DSP lideri Ecevit’e göre hedef laik Cumhuriyet’ti. Bu arada gazeteler Refah Partili yöneticilerin de 19 Mayıs törenlerini izlemeye geldiğini vurguluyordu. Örtülü ödenek dolayısıyla iyice köşeye sıkışan Çiller, çareyi Erbakan’la dirsek temasında buluyordu.

GENELKURMAY’DAN İRTİCA UYARISI

Yıllar yılı propaganda kokacak yayınlar başlıyordu. Gündemde yine Taksim’e cami projesi vardı. Bu haberler ve yaşananlar gizli yapılanma ve ordu içinde şekillenen cuntalar için bulunmaz fırsattı. Köşe yazarları, daha ilk günlerden itibaren darbeyi köşelerinde dillendirmeye başlamışlardı.

Temmuz ayının tam ortasında “İşte olay anlaşma” manşetini okuduk. İmzalandığı günden beri Arap dünyasının tepkisini çeken Türkiye-İsrail askerî eğitim anlaşmasından bahsediliyordu. Haberin detayında: “Refah Partisi Genel Başkanı Erbakan’ın “iktidara gelince yırtıp atacağız” dediği ve Türkiye adına Genelkurmay 2. Başkanı Orgeneral Çevik Bir, İsrail adına ise Savunma Bakanlığı Genel Direktörü Ivry David imzaladı” deniliyordu. Ülkenin hızla ilerlediği yön artık belli olmuştu.

Bu arada ülke bir infazla daha irkiliyordu. Kumarhaneler kralı Ömer Lütfi Topal, otomatik silâhların kullanıldığı bir saldırıda öldü.

BASIN DARBE HAVASINA GİRİYORDU

Artık siyasî gündem ateşten günler yaşıyordu. Ağustos ayının ortalarında Başbakan Erbakan İran’a gidiyordu. 70 yıllık imajımız güme gidiyor manşetiyle verilen haberde “Erbakan, kısa başbakanlık döneminde Türkiye’nin 70 yıllık Cumhuriyet tarihi boyunca geliştirdiği çağdaş - Batılı imajını sarsmaya başladı” deniliyordu.

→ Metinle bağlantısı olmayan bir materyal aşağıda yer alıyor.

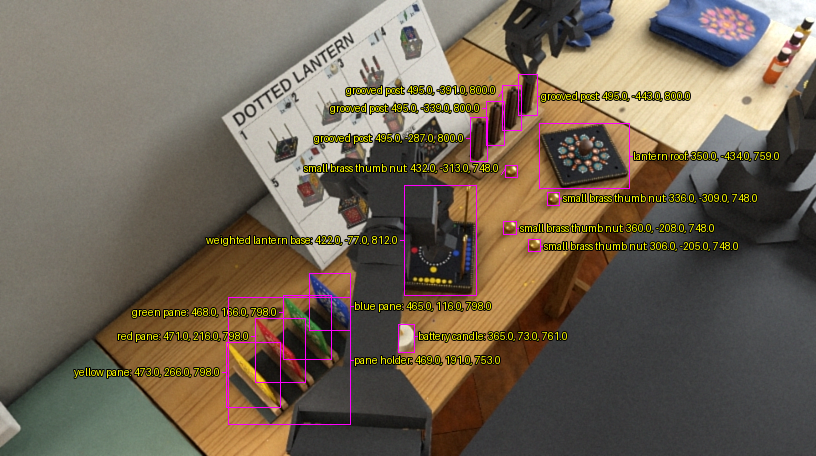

İstanbul’da Hava Harp Okulu’nun açılış töreninde ilk ders laikliğe ayrılmıştı. Bu törende yapılan açıklama çok önemliydi: “Diplomasi yoluyla soruna çözüm getirilmezse ondan sonra değişik kademeler var onlar uygulanır yani ama şimdi bakın tekrar söylüyorum, devlet milletle harp etmek istemez, harp iyi bir şey değildir. Dolayısıyla kriz yönetimi ile sorunları çözmek en iyi hal tarzı olarak düşünüyorum, ama kriz yönetimi ile çözülmezse müteakip safhalar uygulanır.”

ACZMENDİLER ORTAYA ÇIKTI

Artık Türkiye’de bir Aczmendi gerçeği vardı. Ve Deniz Baykal’a göre hükümetten güç alıyorlardı. Aralık ayının son günlerinde “Böyle basıldılar” manşeti öne çıktı. Haberin detayında “Aczmendilerin aylardır firarda olan lideri Müslüm Gündüz, müridinin 24 yaşındaki kızıyla bir evde yarı çıplak durumda polis tarafından basıldı” deniliyordu. 1997 yılı Susurluk ifadeleri, Aczmendiler ve protestolarla başladı. Ancak o günlerde en iyi reyting Fadime’nin günlüğündeydi. Bunu ne yazık ki köşe yazarları dile getiriyor, bazı şeyler sürekli ısıtılıp okuyucunun önüne getiriliyordu. Aczimendi gerçeği ise yıllar sonra başlatılan Ergenekon soruşturması kapsamında ortaya çıkıyordu.

Peşi sıra Başbakan Erbakan’ın iftar yemeği gündemin ilk sırasına oturdu. “Tarikat Saltanatı” başlıklı haberde, “Cumhuriyet tarihinde ilk kez, sarıklı cübbeli tarikat liderleri, Erbakan’ın iftar konuğu olarak Başbakanlık konutunda bir araya geldiler. Tarikatçılar, süper lüks otolarıyla dikkat çektiler” ifadelerine yer verilmişti.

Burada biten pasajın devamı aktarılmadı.